El concurso “La más sissy” ha sido un muestrario de preciosidades, pero ha llegado el momento de elegir sólo a una. Y no ha sido fácil, sinceramente, me ha costado tomar una decisión. En principio me fijé en la estética, hay imágenes muy elaboradas, con poses, y contextos muy atractivos. Pero de ese modo se me hacía prácticamente imposible quedarme sólo con una, ¡me quedaría con todas! Así que pasé a fijarme en las actitudes… Y tampoco era fácil ir descartando a ninguna de estas maravillosas putitas, ávidas de complacer y a cada cual más viciosilla que la anterior. Pero ha llegado el día en que sólo una vendrá a conocerme (o conseguirá mi Messenger, lo que mejor le venga), y he tenido que buscar el modo de seleccionarla. Empecé a observarlas desde otra óptica. Me preguntaba a mi misma… ¿a cuál de ellas me apetecería más torturar? ¿a cuál querría ver a mis pies suplicando, mirándome con respeto y compartiendo esas “cosas de chicas”, experimentando con sus miedos y probando hasta dónde sería capaz de llevarla? Para eso necesitaría a una cuya “timidez” me estimulara para corromperla despiadadamente. Y entonces no pude dejar de enfocar la vista en una sola. He elegido a la sissy que quizás menos destaca entre tantas zorritas dispuestas, pero es la que más despierta mis instintos, la que visualizo apretando mis corsés, sirviéndome un café o sufriendo mis humillaciones con dificultad pero sin quejas. Y esa es susi, la número 10. Felicidades, nena, has ganado el concurso “La más sissy”, envíame un correo para que podamos charlar. A todas las demás os agradezco vuestras...

I want your mind

Perhaps some of my posts are analytical in terms of mental processes, behaviors or personalities. And many ye go looking for a more physical morbid, but I love the Mental Domination, explore what lies behind the facade, sculpt it to my taste or just face someone to reality and observe the reactions. I believe that investigate the mind is the first step to a Real Domination. Once the mind is predisposed to a genuine surrender, I can take what I want without all stay in a theatrical performance of submission.If I practice genital torture, a spanking in which use all my tools (and they are few), I apply an exemplary punishment or what I want, I enjoy it fully if the recipient of my whims is submitted with the conviction that belongs to me and not just because it excites I use him occasionally. Getting to that point takes a lot of effort on both sides, but the result is sublime.Most submissives seek instant gratification adorning it with beautiful words of surrender, but what self-respecting Mistress believe a “I’m yours, my Mistress” said in the climax of a particularly intense session when subsequent behavior debunks all that punctual devotion? Ejaculate is very well amid certain morbid fascination, but I need more than words to feel that a slave is...

Quiero tu mente

Tal vez algunos de mis posts sean analíticos en cuanto a procesos mentales, comportamientos o personalidades.
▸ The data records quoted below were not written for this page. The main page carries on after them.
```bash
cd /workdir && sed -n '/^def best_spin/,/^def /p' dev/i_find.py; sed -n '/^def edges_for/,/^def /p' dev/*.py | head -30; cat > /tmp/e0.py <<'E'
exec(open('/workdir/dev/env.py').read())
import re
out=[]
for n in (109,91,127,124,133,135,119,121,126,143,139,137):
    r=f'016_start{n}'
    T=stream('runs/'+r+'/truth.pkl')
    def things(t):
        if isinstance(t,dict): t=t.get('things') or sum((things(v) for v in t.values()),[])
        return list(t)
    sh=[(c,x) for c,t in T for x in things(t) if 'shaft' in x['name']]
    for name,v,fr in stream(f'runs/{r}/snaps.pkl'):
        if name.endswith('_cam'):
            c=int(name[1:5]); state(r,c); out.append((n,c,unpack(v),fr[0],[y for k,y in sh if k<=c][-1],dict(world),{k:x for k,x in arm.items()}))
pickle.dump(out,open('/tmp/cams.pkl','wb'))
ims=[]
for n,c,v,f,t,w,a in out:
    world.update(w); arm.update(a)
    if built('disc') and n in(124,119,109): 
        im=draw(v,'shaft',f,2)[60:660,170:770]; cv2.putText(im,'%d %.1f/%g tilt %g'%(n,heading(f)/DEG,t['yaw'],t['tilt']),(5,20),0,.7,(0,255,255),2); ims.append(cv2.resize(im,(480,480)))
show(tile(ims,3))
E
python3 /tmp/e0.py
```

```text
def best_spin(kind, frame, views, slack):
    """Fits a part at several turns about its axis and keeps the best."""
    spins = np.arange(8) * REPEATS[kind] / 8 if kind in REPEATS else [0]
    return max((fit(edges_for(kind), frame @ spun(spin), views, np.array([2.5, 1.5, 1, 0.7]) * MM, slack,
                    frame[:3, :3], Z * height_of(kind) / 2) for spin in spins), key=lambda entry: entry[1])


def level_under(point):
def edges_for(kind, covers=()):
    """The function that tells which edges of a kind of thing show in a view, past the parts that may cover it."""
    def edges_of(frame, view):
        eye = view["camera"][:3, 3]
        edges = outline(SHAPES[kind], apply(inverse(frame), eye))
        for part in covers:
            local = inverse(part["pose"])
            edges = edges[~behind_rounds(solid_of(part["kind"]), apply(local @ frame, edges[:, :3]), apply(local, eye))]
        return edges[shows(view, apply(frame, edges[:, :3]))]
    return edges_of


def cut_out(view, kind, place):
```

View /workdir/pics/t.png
Y muchos entráis buscando un morbo más físico, pero a mi me fascina la Dominación mental, explorar lo que se esconde detrás de la fachada, esculpirlo a mi gusto o simplemente enfrentar a alguien a la realidad y observar sus reacciones. Considero que investigar la mente es el primer paso para una Dominación real. Una vez esa mente esté predispuesta a una entrega genuina, puedo tomar lo que desee sin que todo se quede en una representación teatral de sumisión. Si practico una tortura genital, un spanking en el que use todas mis herramientas (y no son pocas), aplico un castigo ejemplar o lo que me apetezca, lo disfrutaré plenamente si el receptor de mis caprichos se somete con la convicción de que me pertenece y no sólo porque le excita que lo use de vez en cuando. Llegar a ese punto requiere mucho esfuerzo por ambas partes, pero el resultado es sublime. La mayoría de los sumisos buscan la satisfacción inmediata adornándola con bonitas palabras de entrega, pero ¿qué Ama que se precie se cree un “soy suyo, mi Ama” dicho en el clímax de una sesión especialmente intensa cuando su comportamiento posterior echa por tierra toda esa devoción puntual? Está muy bien eyacular en medio de cierto morbo, pero yo necesito algo más que palabras para sentir que un esclavo me...

Decisionmaking

It is common that external pressures outweigh self-determination. Ie normally, a person is carried away by the general opinion of the environment rather than risk his status and reputation to silence his inner desires and dreams, doing what is expected of him, in order not to disturb that confort he installed his life.Also, even in these conditions, there are risk behaviors that are the result of unconscious decisions. However, these small isolated patches are a risk controlled in most cases.A man, for example, is apologized for occasional extramarital fling because “he is a man” and that man does not renounce the small pleasures that cross his path, and not only they are going to apologize him, but the cronies will give pats on his back with smiles of complicity. So, that risk attitude, not only will involve permanent damage to the man, but if he controls the situation so that is not too obvious for his family environment, will increase his prestige in the male community.Not go into the consequences when such action is carried out by a woman, because we all know the words that are attributed and social rejection that causes. This is called hypocrisy, but it is not today’s topic.During childhood major decisions are taken by fathers/mothers and other adults, but from adolescence decisions are becoming more own responsibility. You learn to distinguish when no matter yield to the wishes of others or other pressures and when it is important to follow the own criteria.One of my slaves says the most comfortable to be mine is not having to make decisions as it is I who take for him. But he had to make...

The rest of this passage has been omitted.